After missing out on yesterday's PTQ in New York (because of work), I decided kind of last minute to hitch a ride to Boston with people, and apparently it was a good decision. I got there! 6-1-1 in the Swiss, and 6-0 in the Top 8. My Tournament Report will be up later, as well as a decklist. It is Zvi's Mythic list but with a few changes. The changes are small but proved to be incredibly critical in the deck's success.
This was also my first Top 8 of any large event and my second PTQ since starting Magic. The first was the Edison PTQ where Dan Rein made first for San Diego. I went to that PTQ grudgingly and woefully unprepared. I did it because I felt some sort of obligation. I performed dismally, and I realized that I never performed well at events I didn't "feel like" going to. As a result, I don't attend a whole lot of big events. But I had a lot of fun at this one, and I didn't feel any obligation to go. I just wanted to for the sake of playing. I believe this helped relieve a lot of the pressure at the top tables.
The PTQ was 8 rounds, and there were ~180 people (correction, 155 apparently). It was a 3-hour drive, and I roomed with 4 other guys since we arrived the night before (probably a good plan). That way, we didn't have to wake up at 5 AM to drive all the way to the site.

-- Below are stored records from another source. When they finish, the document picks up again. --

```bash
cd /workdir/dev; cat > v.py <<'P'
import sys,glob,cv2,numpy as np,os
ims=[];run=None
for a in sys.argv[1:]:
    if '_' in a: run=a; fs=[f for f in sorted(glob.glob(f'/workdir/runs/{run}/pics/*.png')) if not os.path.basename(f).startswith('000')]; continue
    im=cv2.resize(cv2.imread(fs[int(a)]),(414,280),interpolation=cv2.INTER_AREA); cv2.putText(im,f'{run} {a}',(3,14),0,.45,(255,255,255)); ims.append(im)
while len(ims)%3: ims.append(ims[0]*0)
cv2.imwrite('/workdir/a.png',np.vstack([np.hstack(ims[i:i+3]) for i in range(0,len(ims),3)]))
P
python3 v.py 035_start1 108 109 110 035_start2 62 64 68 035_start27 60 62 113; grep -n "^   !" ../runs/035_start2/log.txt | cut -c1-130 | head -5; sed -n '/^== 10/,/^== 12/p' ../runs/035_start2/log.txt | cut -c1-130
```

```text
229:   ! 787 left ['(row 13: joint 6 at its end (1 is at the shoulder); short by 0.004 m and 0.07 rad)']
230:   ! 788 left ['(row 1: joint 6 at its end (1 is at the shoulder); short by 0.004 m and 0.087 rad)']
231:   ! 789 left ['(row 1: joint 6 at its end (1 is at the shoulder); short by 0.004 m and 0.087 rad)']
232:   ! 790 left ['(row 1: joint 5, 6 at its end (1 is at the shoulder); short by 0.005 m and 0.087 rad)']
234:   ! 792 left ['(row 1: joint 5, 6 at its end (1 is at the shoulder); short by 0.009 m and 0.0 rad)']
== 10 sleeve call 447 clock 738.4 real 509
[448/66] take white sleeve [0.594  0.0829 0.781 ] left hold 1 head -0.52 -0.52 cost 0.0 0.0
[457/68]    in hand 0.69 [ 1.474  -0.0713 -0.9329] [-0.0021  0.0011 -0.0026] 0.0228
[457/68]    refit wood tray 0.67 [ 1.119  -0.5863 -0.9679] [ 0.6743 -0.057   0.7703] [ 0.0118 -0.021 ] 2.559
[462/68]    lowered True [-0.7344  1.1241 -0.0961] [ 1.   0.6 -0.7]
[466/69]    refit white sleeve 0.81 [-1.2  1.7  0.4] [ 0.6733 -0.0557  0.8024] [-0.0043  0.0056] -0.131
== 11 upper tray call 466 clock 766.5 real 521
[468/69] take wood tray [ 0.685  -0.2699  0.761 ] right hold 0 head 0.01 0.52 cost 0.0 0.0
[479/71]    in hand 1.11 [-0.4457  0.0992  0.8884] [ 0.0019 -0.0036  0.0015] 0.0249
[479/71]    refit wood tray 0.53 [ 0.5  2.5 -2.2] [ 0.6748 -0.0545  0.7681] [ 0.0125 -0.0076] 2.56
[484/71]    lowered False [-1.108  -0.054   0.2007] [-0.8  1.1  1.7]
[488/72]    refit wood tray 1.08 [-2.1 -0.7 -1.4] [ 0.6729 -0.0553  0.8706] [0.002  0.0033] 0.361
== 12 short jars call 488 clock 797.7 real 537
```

Much thanks and appreciation go out to Morgan Chang who drove us there and back on little sleep.
To be honest I was running on almost no sleep for the past two days, so it was interesting. It is kind of remarkable how it didn't totally destroy my concentration.
I lost in round 2, so I was x-1 going all the way up. Then I drew in the final round (being in 4th place with the highest tiebreaks out of the x-1's). As is probably typical of people who win PTQs, I ran hot. Mulled little. Drew well. Played well. Had great focus. (Although was really jittery near the end. Managed to recover from nerves in the semis and finals.) I liked my deck, and my deck liked me back. One of my opponents (Open the Vaults) mulled down to 3 cards. My opponents in the Top 8 also seemed to mull more than on average. The road to the top was very awkward in spots, and I accumulated various warnings from judges along the way. Fortunately never the same warning twice. I will have to write about some of the judge calls and decisions because they were all interesting. Eric Shukan (Lv 3) was our head judge.
I played against a ton of UW or UWR control decks and also managed to beat Open the Vaults. When you think about Mythic, you don't really see the deck beating any of these. But I feel people have been overexaggerating how bad the matchup is. In my testing I had been the dog - but by a margin that I felt could be bridged. My friend Elliot helped me to bridge that gap. After seeing the field at the NY PTQ, I realized that UW was the new big bad. It was all over the Top tables. Jund was sparse. Everyone was playing Spreading Seas and Wall of Omens.
So I made a few changes, and they turned out to be good.
The full disclosure coming soon. Decklist, matchups, who mulled, who played, sideboarding, etc. Although I will have to recall much of my matches from memory because unlike Alexander Shearer, I never noted what was happening in the game. Or what was dealing damage. In the Mythic deck, it rarely matters what is dealing the damage, though. It is often more important knowing what answers my opponents had, and what they tried to do to stop my threats. Without mind-reading my opponents hands, I can't tell what all their decisions were, but I will try to surmise based on my observations.